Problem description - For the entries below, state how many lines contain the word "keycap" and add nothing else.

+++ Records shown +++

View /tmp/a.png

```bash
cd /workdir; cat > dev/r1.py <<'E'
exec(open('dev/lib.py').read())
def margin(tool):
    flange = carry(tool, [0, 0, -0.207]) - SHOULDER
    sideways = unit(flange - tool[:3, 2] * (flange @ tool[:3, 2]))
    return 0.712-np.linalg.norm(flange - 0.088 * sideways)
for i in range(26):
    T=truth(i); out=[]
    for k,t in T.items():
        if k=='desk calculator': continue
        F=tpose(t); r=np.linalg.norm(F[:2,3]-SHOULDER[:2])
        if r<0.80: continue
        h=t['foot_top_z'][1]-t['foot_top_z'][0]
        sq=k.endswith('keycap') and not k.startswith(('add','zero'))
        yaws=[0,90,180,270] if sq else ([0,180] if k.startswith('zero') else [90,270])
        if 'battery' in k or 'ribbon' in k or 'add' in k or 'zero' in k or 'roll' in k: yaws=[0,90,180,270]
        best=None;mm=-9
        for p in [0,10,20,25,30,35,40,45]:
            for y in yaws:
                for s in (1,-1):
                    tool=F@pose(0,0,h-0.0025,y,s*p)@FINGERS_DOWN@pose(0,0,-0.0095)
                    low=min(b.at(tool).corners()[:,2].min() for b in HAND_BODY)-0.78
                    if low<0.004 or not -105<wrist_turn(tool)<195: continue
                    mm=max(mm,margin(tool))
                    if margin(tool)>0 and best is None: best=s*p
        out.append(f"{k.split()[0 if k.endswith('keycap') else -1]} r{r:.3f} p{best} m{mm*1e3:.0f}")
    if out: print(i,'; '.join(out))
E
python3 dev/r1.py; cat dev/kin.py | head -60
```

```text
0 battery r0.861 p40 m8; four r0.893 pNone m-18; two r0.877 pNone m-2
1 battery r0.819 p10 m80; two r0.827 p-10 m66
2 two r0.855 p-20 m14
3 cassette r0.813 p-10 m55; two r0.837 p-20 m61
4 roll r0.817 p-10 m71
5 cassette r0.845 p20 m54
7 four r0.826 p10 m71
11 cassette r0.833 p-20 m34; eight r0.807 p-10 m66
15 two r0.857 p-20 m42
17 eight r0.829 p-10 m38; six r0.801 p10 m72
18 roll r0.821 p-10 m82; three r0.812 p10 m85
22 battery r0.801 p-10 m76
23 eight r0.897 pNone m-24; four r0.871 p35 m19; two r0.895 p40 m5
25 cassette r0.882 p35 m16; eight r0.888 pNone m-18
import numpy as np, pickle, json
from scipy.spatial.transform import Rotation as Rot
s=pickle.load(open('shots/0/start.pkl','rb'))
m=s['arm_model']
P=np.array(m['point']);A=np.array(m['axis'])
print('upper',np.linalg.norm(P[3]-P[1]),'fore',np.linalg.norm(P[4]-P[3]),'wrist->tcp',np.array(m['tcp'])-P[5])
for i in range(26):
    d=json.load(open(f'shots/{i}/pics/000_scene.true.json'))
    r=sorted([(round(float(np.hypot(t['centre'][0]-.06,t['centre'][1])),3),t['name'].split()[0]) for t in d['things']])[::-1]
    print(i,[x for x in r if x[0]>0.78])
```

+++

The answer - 2